Version Parallel type True multi-core? Expected performance
multiprocessing.Pool Separate processes ✅ Yes ~4× faster (on 4 cores)
threading.Thread Shared-memory threads ❌ No (blocked by GIL) ~1× (same as single thread)

💡 When Threads Do Help

Threads in Python are still useful for I/O-bound tasks — like waiting for:

  • Network responses
  • Disk reads/writes
  • User input

In those cases, threads can make progress while others are waiting, because the GIL is temporarily released during I/O operations.

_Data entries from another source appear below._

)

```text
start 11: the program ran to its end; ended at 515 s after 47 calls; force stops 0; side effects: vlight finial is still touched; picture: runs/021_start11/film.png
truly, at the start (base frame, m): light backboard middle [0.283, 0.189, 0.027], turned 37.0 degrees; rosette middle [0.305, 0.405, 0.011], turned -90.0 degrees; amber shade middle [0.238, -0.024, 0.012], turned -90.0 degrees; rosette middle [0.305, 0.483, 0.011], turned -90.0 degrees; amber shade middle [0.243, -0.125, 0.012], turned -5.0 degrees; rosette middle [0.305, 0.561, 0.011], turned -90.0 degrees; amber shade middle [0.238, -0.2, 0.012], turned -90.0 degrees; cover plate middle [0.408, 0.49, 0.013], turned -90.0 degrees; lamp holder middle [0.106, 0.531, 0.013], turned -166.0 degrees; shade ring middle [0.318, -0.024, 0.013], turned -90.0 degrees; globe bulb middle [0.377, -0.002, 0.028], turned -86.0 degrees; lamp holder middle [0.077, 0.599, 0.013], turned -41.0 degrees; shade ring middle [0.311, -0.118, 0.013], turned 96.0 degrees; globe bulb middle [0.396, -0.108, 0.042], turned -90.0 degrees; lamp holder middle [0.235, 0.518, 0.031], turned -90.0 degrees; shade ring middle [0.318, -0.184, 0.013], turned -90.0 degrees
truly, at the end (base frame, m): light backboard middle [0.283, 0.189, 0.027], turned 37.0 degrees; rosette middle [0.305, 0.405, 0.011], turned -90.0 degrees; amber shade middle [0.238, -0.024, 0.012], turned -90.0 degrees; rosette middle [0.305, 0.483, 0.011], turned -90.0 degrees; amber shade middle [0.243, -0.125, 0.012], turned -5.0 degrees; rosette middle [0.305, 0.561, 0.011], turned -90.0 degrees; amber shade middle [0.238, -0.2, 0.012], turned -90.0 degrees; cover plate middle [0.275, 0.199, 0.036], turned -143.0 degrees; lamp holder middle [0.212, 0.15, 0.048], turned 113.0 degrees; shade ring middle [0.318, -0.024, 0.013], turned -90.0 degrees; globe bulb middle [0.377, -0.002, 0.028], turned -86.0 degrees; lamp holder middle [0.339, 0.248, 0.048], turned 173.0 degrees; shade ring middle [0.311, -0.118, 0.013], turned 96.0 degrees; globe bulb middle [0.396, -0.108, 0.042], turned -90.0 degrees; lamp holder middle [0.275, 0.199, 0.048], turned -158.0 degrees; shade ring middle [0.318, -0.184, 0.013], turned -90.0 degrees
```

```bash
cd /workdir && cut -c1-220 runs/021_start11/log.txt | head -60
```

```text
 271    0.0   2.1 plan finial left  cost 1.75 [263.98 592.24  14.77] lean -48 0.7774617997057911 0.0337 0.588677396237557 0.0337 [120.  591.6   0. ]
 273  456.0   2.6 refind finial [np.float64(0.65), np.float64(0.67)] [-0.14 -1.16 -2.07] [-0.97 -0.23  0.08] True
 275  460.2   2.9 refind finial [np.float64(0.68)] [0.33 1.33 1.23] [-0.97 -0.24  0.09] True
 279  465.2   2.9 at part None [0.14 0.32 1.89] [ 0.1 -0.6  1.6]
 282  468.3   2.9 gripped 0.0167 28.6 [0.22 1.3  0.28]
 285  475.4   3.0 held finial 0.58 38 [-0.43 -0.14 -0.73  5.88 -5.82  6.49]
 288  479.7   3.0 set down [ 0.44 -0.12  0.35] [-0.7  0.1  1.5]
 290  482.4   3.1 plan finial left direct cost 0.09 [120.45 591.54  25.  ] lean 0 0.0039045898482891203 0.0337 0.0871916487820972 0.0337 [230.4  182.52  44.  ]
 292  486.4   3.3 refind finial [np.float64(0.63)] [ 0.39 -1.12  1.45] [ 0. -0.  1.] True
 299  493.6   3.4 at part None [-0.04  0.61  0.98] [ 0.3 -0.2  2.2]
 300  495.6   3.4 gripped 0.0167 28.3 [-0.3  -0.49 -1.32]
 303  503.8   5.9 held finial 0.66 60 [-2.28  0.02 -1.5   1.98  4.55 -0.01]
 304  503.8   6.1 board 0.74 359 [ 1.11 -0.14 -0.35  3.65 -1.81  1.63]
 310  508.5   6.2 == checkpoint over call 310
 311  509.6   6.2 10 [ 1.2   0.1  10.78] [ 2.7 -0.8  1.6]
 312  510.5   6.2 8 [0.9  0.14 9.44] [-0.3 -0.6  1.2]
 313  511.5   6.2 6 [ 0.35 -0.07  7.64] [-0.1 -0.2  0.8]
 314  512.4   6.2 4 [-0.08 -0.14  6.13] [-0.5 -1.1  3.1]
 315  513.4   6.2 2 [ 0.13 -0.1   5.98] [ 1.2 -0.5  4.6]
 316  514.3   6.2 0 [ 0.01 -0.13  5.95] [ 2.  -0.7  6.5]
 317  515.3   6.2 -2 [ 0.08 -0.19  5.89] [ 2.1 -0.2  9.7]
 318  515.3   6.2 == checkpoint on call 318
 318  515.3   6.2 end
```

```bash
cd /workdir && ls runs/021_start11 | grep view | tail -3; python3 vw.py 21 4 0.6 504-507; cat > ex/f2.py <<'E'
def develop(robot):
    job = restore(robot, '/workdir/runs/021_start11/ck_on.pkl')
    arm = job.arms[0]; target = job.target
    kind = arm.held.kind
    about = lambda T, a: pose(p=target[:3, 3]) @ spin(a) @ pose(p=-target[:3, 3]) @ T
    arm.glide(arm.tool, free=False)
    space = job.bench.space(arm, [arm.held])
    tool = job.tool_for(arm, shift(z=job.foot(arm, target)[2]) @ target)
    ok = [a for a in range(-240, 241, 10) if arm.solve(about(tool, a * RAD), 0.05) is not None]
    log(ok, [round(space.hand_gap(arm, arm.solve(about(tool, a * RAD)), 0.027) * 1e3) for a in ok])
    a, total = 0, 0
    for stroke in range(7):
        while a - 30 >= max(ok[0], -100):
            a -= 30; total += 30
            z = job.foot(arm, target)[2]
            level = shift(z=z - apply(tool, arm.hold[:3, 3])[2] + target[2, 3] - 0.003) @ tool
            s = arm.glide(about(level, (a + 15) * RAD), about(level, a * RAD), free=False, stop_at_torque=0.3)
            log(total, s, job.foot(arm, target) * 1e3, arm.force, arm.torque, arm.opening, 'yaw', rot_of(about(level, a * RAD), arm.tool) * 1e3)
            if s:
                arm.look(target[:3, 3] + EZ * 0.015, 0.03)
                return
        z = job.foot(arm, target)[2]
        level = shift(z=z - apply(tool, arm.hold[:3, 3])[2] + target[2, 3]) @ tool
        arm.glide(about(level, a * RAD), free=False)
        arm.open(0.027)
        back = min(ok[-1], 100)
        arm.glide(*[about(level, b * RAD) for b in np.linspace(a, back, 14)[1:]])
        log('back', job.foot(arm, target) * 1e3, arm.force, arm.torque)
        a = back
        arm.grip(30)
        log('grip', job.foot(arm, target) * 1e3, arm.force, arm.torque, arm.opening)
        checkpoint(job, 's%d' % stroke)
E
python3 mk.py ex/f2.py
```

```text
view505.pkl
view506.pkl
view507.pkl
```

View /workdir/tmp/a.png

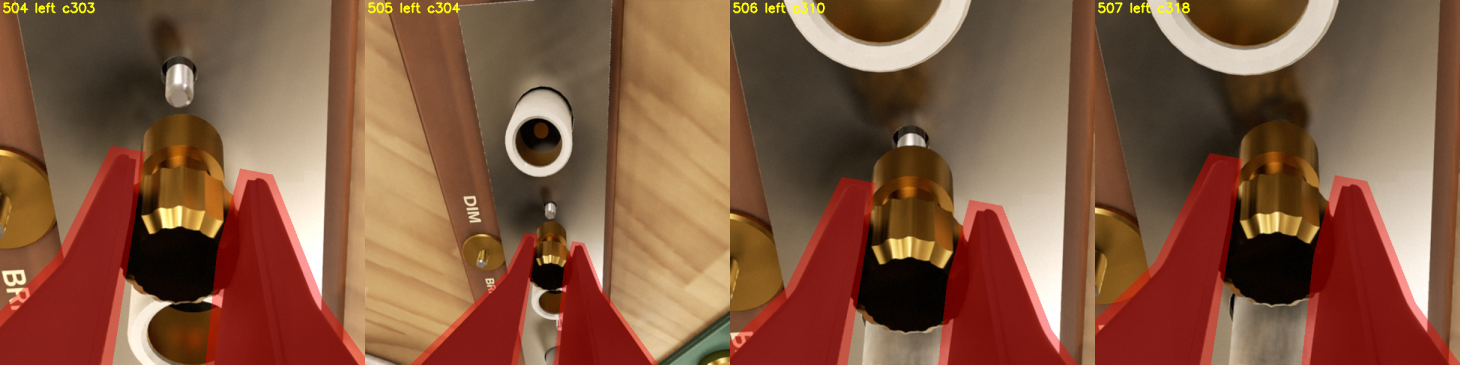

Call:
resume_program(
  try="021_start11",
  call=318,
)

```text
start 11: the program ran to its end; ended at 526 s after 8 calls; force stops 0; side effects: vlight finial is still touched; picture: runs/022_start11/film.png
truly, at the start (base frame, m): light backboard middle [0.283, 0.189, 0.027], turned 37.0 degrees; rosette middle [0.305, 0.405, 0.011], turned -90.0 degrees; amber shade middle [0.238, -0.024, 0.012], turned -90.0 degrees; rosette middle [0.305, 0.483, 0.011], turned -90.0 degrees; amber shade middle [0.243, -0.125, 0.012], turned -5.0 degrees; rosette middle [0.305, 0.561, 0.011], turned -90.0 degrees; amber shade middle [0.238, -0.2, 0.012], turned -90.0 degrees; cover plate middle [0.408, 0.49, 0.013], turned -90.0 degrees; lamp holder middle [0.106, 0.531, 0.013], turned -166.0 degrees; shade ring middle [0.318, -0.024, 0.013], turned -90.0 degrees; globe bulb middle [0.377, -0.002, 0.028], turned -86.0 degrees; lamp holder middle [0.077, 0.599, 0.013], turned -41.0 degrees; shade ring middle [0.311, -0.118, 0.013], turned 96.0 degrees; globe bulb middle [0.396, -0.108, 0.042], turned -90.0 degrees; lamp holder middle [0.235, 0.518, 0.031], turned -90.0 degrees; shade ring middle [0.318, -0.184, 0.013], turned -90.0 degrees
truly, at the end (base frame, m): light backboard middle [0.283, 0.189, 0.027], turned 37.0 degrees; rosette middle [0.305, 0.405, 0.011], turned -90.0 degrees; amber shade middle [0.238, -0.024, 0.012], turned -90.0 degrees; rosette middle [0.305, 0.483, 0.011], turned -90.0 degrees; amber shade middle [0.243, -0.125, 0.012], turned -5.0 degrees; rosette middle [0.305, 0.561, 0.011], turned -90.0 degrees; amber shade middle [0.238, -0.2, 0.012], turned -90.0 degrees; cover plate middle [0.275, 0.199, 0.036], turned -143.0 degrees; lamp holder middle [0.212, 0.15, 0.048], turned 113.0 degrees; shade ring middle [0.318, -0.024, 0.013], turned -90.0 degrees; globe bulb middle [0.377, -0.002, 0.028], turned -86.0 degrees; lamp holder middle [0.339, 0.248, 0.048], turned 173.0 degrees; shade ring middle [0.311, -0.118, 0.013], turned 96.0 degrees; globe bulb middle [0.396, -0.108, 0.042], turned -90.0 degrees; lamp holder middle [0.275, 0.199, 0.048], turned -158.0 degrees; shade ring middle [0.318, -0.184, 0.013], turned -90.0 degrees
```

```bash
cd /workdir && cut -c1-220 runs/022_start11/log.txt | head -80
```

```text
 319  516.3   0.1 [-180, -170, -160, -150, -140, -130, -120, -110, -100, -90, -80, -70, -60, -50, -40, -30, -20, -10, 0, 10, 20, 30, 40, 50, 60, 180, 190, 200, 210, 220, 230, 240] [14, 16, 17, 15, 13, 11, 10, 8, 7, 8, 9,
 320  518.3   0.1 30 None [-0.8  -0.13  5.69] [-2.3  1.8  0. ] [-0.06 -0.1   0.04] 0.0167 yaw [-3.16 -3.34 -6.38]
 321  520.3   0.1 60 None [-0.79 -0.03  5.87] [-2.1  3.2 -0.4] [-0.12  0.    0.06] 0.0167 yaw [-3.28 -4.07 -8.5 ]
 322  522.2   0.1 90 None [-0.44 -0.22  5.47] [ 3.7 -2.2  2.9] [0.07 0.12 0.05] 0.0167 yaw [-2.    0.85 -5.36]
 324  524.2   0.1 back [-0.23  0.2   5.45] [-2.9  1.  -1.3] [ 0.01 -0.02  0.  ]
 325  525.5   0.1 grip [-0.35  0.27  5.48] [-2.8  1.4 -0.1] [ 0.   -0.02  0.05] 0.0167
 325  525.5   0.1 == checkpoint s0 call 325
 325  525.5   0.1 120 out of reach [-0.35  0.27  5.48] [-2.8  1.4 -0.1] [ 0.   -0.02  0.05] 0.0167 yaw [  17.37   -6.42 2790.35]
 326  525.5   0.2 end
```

🧩 Part 3 — Task Parallelism (C)

🧠 Concept

Run different tasks at the same time using multiple threads. The C program below creates two threads, each performing a different task. Thread 1 computes the sum of square roots for the integers from 1 to 10 million, while Thread 2 computes the sum of squares for the same range


🧰 Code — task_parallelism.c

#include <stdio.h>
#include <pthread.h>
#include <math.h>
#include <stdint.h>

const int64_t n = 10000000;

void* compute_square_roots(void* arg) {
    double total = 0;
    for (int64_t i = 0; i < n; i++)
        total += sqrt((double)i);
    return NULL;
}

void* compute_powers(void* arg) {
    double total = 0;
    for (int64_t i = 0; i < n; i++)
        total += pow((double)i, 2);
    return NULL;
}

int main() {
    
    pthread_t t1, t2;
    struct timespec start, end;
    clock_gettime(CLOCK_MONOTONIC, &start);
    pthread_create(&t1, NULL, compute_square_roots, NULL);  // Thread 1
    pthread_create(&t2, NULL, compute_powers, NULL);        // Thread 2
    pthread_join(t1, NULL);                                 // Waiting for thread 1 to finish
    pthread_join(t2, NULL);                                 // Waiting for thread 1 to finish
    clock_gettime(CLOCK_MONOTONIC, &end);

    double elapsed = (end.tv_sec - start.tv_sec)
                   + (end.tv_nsec - start.tv_nsec) / 1e9;

    printf("Time: %f seconds\n", elapsed);
    return 0;
}

Build & Run:

# -lm Link the scientific math library, -o2 Use O2 Optimizations
gcc -O2 -pthread -lm -o task_parallelism task_parallelism.c
./task_parallelism

Discussion:

  • This is Task Parallelism — different computations run concurrently.
  • Each thread executes its own independent task.
  • Tasks must be independent — no shared state without synchronization.

🧩 Summary Discussion

Concept Example Key Takeaway
Nondeterminism Hello World threads Thread execution order is unpredictable
Hotspot Detection slow_function() Profiling shows where time is spent
Data Parallelism Splitting array chunks Same task on different data
Task Parallelism Two C threads with different work Different tasks run simultaneously
Performance Bottleneck Synchronization & serial code Limits scalability (Amdahl’s Law)

🧰 Tools Used

Tool Purpose Command Example
gcc -pthread Compile C pthread programs gcc -pthread hello_threads.c
python -m cProfile Profile Python code python -m cProfile script.py
perf / gprof (Linux) Optional C profiling gprof ./task_parallelism

🧠 Key Takeaways

  • Parallelism ≠ determinism — output order can vary.
  • Profiling is the first step toward optimization.
  • Data parallelism and task parallelism are two key strategies.
  • Always ensure independent tasks to avoid data races.